Thomas Welton Stanford (1832–1918), also known as Welton Stanford, was an American-born Australian businessman, spiritualist and philanthropist, most notably toward Stanford University, which was founded by his older brother Leland Stanford. Although living most of his adult life in Australia, he kept his American citizenship and served intermittently as honorary American vice consul-general in Melbourne.

==Biography==

Thomas Welton Stanford was born in 1832 in Albany, New York, the youngest of six sons of Josiah Stanford, a public works contractor, and his wife Elizabeth, née Phillips. He was educated at
Troy Conference Academy in Vermont. In 1852, he left for California, attracted by the California Gold Rush as were all of his brothers. They ran a store in the gold fields for a few years; by 1858 the brothers were running the largest oil company in the West. In December 1859, Thomas and his brother DeWitt Stanford moved to Melbourne.

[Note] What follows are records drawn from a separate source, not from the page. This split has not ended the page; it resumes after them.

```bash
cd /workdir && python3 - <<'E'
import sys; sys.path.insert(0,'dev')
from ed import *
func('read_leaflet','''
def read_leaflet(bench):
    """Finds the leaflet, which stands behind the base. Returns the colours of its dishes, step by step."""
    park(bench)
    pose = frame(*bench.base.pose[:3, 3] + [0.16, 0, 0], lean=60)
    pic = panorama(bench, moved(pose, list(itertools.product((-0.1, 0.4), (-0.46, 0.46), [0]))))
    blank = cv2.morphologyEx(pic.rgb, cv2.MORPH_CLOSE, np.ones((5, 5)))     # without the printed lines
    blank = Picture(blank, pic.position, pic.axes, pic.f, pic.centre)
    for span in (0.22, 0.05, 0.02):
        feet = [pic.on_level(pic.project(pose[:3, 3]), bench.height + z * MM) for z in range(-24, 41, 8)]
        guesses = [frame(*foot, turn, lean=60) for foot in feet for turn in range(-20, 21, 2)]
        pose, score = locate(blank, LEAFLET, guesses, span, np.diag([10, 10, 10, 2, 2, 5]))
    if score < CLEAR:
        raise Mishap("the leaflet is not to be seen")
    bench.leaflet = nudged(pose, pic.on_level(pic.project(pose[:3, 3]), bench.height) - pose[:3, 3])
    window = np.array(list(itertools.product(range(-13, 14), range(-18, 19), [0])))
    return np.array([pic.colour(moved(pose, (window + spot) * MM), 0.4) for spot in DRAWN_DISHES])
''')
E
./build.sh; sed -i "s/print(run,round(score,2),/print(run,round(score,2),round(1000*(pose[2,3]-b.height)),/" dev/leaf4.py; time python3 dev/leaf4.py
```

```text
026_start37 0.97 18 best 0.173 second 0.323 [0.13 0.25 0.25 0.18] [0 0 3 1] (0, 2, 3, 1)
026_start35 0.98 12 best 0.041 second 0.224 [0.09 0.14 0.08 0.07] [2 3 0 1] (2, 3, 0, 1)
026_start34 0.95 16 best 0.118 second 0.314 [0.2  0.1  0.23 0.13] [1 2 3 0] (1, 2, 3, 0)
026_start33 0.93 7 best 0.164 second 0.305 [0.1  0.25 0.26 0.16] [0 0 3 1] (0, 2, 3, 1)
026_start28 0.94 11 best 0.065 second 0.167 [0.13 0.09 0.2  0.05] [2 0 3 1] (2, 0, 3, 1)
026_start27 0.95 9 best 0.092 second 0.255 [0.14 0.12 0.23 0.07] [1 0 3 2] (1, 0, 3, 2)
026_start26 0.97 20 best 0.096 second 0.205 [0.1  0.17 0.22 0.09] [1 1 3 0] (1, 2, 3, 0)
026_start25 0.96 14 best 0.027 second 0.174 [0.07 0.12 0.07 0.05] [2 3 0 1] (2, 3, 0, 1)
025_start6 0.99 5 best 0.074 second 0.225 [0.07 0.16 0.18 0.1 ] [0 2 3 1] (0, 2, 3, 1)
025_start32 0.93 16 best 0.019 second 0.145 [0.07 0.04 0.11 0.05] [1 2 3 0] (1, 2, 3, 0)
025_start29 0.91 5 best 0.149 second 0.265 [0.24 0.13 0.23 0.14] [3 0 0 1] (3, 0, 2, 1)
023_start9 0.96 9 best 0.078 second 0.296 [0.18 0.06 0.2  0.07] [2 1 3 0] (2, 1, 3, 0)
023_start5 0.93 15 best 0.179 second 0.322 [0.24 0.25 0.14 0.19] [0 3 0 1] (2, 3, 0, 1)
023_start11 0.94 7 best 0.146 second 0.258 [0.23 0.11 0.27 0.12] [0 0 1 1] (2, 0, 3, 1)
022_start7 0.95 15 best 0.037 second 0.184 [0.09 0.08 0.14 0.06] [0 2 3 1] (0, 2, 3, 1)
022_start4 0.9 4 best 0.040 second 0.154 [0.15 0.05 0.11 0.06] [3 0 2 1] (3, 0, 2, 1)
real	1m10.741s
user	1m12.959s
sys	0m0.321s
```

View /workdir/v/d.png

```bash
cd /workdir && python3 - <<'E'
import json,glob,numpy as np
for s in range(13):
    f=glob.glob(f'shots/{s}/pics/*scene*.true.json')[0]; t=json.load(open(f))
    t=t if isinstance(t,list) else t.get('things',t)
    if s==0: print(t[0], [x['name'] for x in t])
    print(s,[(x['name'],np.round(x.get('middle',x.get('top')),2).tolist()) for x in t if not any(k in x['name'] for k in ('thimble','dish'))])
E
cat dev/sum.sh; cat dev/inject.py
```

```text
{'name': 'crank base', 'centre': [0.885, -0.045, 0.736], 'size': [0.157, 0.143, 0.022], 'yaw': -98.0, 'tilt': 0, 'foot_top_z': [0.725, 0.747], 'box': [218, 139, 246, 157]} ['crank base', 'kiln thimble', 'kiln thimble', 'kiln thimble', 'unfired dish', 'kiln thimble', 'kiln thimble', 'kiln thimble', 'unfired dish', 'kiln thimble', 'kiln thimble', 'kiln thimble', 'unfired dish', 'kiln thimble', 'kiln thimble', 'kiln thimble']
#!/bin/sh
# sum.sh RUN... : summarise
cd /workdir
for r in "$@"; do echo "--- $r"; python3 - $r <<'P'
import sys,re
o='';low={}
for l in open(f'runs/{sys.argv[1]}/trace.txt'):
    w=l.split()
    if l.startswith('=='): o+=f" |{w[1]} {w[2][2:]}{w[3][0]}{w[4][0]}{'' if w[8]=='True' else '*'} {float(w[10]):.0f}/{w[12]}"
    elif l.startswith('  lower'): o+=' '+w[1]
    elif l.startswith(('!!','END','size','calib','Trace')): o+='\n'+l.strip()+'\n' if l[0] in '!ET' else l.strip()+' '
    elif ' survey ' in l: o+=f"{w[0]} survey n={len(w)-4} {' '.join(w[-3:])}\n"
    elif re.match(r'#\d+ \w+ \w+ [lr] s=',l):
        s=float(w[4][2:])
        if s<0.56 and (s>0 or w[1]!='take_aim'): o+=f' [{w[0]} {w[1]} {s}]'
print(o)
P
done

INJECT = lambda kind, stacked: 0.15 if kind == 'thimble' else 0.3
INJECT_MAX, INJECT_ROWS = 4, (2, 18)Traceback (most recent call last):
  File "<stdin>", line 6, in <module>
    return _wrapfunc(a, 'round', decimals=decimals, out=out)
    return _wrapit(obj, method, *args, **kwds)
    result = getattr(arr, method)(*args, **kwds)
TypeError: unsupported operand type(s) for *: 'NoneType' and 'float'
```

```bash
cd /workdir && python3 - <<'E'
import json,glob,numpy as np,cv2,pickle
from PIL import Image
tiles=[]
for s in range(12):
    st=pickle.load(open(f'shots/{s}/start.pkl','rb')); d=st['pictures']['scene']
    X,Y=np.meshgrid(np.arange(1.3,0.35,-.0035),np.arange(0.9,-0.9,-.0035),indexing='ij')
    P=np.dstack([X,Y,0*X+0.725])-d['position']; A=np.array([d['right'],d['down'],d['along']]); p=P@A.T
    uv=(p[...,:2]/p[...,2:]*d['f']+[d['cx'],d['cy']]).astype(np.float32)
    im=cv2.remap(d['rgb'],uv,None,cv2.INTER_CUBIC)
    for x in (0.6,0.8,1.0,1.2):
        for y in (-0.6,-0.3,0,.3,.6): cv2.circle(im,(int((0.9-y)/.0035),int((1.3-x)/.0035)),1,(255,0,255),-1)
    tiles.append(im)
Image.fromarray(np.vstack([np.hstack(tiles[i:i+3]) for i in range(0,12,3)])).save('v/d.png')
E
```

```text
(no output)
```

In Australia, he became a distributor for Singer sewing machines and achieved record sales, using innovative sales techniques such as time payment. By the time Singer stopped using independent distributors in the 1880s, Stanford was a wealthy man. He became increasingly reclusive after DeWitt's death in 1862 and developed a strong interest in spiritualism. He founded the Victorian Association of Progressive Spiritualists, together with W. H. Terry and J. B. Motherwell, and sponsored many séances, becoming known as the "father of spiritualism in Australia".

He served on the board of trustees of Stanford University, which had been founded in 1891 as a memorial to Leland and Jane Stanford's only son Leland Stanford Jr., almost from its inception until his death. He was also a generous and frequent benefactor to the university. When he received a legacy from his brother Leland's will, he donated half of it ($300,000) to Stanford. He donated his books on Australia and his art collection to the university, and underwrote the construction of a library to house them. The Thomas Welton Stanford Library, built in 1900, was the university's main library until the completion of a new main library (now the Green Library) in 1919. His art collection formed the nucleus of the university's art department, and his contributions built the Thomas Welton Stanford Art Gallery on the campus, which was completed in 1917 and is still the art department's main gallery. The first Director of the Gallery was Pedro Joseph de Lemos, the former head of the San Francisco Art Institute, who staged during his tenure from 1917 to 1945 a near continuous series of exhibitions focused on important contemporary artists as well as crafts. Many of T. W. Stanford's donations to the university were earmarked for "psychical research", resulting in the publication of a 640-page volume called Experiments in Psychical Research at Leland Stanford Junior University, published in 1917. At the insistence of university lawyers, his later donations were earmarked for "psychical research and related phenomena", which was interpreted to mean the entire psychology department; for several years his grants supplied almost the entire budget for the department.

He died 28 August 1918, at his home in East Melbourne, and left the bulk of his estate to Stanford University. His papers are housed in the university archives.